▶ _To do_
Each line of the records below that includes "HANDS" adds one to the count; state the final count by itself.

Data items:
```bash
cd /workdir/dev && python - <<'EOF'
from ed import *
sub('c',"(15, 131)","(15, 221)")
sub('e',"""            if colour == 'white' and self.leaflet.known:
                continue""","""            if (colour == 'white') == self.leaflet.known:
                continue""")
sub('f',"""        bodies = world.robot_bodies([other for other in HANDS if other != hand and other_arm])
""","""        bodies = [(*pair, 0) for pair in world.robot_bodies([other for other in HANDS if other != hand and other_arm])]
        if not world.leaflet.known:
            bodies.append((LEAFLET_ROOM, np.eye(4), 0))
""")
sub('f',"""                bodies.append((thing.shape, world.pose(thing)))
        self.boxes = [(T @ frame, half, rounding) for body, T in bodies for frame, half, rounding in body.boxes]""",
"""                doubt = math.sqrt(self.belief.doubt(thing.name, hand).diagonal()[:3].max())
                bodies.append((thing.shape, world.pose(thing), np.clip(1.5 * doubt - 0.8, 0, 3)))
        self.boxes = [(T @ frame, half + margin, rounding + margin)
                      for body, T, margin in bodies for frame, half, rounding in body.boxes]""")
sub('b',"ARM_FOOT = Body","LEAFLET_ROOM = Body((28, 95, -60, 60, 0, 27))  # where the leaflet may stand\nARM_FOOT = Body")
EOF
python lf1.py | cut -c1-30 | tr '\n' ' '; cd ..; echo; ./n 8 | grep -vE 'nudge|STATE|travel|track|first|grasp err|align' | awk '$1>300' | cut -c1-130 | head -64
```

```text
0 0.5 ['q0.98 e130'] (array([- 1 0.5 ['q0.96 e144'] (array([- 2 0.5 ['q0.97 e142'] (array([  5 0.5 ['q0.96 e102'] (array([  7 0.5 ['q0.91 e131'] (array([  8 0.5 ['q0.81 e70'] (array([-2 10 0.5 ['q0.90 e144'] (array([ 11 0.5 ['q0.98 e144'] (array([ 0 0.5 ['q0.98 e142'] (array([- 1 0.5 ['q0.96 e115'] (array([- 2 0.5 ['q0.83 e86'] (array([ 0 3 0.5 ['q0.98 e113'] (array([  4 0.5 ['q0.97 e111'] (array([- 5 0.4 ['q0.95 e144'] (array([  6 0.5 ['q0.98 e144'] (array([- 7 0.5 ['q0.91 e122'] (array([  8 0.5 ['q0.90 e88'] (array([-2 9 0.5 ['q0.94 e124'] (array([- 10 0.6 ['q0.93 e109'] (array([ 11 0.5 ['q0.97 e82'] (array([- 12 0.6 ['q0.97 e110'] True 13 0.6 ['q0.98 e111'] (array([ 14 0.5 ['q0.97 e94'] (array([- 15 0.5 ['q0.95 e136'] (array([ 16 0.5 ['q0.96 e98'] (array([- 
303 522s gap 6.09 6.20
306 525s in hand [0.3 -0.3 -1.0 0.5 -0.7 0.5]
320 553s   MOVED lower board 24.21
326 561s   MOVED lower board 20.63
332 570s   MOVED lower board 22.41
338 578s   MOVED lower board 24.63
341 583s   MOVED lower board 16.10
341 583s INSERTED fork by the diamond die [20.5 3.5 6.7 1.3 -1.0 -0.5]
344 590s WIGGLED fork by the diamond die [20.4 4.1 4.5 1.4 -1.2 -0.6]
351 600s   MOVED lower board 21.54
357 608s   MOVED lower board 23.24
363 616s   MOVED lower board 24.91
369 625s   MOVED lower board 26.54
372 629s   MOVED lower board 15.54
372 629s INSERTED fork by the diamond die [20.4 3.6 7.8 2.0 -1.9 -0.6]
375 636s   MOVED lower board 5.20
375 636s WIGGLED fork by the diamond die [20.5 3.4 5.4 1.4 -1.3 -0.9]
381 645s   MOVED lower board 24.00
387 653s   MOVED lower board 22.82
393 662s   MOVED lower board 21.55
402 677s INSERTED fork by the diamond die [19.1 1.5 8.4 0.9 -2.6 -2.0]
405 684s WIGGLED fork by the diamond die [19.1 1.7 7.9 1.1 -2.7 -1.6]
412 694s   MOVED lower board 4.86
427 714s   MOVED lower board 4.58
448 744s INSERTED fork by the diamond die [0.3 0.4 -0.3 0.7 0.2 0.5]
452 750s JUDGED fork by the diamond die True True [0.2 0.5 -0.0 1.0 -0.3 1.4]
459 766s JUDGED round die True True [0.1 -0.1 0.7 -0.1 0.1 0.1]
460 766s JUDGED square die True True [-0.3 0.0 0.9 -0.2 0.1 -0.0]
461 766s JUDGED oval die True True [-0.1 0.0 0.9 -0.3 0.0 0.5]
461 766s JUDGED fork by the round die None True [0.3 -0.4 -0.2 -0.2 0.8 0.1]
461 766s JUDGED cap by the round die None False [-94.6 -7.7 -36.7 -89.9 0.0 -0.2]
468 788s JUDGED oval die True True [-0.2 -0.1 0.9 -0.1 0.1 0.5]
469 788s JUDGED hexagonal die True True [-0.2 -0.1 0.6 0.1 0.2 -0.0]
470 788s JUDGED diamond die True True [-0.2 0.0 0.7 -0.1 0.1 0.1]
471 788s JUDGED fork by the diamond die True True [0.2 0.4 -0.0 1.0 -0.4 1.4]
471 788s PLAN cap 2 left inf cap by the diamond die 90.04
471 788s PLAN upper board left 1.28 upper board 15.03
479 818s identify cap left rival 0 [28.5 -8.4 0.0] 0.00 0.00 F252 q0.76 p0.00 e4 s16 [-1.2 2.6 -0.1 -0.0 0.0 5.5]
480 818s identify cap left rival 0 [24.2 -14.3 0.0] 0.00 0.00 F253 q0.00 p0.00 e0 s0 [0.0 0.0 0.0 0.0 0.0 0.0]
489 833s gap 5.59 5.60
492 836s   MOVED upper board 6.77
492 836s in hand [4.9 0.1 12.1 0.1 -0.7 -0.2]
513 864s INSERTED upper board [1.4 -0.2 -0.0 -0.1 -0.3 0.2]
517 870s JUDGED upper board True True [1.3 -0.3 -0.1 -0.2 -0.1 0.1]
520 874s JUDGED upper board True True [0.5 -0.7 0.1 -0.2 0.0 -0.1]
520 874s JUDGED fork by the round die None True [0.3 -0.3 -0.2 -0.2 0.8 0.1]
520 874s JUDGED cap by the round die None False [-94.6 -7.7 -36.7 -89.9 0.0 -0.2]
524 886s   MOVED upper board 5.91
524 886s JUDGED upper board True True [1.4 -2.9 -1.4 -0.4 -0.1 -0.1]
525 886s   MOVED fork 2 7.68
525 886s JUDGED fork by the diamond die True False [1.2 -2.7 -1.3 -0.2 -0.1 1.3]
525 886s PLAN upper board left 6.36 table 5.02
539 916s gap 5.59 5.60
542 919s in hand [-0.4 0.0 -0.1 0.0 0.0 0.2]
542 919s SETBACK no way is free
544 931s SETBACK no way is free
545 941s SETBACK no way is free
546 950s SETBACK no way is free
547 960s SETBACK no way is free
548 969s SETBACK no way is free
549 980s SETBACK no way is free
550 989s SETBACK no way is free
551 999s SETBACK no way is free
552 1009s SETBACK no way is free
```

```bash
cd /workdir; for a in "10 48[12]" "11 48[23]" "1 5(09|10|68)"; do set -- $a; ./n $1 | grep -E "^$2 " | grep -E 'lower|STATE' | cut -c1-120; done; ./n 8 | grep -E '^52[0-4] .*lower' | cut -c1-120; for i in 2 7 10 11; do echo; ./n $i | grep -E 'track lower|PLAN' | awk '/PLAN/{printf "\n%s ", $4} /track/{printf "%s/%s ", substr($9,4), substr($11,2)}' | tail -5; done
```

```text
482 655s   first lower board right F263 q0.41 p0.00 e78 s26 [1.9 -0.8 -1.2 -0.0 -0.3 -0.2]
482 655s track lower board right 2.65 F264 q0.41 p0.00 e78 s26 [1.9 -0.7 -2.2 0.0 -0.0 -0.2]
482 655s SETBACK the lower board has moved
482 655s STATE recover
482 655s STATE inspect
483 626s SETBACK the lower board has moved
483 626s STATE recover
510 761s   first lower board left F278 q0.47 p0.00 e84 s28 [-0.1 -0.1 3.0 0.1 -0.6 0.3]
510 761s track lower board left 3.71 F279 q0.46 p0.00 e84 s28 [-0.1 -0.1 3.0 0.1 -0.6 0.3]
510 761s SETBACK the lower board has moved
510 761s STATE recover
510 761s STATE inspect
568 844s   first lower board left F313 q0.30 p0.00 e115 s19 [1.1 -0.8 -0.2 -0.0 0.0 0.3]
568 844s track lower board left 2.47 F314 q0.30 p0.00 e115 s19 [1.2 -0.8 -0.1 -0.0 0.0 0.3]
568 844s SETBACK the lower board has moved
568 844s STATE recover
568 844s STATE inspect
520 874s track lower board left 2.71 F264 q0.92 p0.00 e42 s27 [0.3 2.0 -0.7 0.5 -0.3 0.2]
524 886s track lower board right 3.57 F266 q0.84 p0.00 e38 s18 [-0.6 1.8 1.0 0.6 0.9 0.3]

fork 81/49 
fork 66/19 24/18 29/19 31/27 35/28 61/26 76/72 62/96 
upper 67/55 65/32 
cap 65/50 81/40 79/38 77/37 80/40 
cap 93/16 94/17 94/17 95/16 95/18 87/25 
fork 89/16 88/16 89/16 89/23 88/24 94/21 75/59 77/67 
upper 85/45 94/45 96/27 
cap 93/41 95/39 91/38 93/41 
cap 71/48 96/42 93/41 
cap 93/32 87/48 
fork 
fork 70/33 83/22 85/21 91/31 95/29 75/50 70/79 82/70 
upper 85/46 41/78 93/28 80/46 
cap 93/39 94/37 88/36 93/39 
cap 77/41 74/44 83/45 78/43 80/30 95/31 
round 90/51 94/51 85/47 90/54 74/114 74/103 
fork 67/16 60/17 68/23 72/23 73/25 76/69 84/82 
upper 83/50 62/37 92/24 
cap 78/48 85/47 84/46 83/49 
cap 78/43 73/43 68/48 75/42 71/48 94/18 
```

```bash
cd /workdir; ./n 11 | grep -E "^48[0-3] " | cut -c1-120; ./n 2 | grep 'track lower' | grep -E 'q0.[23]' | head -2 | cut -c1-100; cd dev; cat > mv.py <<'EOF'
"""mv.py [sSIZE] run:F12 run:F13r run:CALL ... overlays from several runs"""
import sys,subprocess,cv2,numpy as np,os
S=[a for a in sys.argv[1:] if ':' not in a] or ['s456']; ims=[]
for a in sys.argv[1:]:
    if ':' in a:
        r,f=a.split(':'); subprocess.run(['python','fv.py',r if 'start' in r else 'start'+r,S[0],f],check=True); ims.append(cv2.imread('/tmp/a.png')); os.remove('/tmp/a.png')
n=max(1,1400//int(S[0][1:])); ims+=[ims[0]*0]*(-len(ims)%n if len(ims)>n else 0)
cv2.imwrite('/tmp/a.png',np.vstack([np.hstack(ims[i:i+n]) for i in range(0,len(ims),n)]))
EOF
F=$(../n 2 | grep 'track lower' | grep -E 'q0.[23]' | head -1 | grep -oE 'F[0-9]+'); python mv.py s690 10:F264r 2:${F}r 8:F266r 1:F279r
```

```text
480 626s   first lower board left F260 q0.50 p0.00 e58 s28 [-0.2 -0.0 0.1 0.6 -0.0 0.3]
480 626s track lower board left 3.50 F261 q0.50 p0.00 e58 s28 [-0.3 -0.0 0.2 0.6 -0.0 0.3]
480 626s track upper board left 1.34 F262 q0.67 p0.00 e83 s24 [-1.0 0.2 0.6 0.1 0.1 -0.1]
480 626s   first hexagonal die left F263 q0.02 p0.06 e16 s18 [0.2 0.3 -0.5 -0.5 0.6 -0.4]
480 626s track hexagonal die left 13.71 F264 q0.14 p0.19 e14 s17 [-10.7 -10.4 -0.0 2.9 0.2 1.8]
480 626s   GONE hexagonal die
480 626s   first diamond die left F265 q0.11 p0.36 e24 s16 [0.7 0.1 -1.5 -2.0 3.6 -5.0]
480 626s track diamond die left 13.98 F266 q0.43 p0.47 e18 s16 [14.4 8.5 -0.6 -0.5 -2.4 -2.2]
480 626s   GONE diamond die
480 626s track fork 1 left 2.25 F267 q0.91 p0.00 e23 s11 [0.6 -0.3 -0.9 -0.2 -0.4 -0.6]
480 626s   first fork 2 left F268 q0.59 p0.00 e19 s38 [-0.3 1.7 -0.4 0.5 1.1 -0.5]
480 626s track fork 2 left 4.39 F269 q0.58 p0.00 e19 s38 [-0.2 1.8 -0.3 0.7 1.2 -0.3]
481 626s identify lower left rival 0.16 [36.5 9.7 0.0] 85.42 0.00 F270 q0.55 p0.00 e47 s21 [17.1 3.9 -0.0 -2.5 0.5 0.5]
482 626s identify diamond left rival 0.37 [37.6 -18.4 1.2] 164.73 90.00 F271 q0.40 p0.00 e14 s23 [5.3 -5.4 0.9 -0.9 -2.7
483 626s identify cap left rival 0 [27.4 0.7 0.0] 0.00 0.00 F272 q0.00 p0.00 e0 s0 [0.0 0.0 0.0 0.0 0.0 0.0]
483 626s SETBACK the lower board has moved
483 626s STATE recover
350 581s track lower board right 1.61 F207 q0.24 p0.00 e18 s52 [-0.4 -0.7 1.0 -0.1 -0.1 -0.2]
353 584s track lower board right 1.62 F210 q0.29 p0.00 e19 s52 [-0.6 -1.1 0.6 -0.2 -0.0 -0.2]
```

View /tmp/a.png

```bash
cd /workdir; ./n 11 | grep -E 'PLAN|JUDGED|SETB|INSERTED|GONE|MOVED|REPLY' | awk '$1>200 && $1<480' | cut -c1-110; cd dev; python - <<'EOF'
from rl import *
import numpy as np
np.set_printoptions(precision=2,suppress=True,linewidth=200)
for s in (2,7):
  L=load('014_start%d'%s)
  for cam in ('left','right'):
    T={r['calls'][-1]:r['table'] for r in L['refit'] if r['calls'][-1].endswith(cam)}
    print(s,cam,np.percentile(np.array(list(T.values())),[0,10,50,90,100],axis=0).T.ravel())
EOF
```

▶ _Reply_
2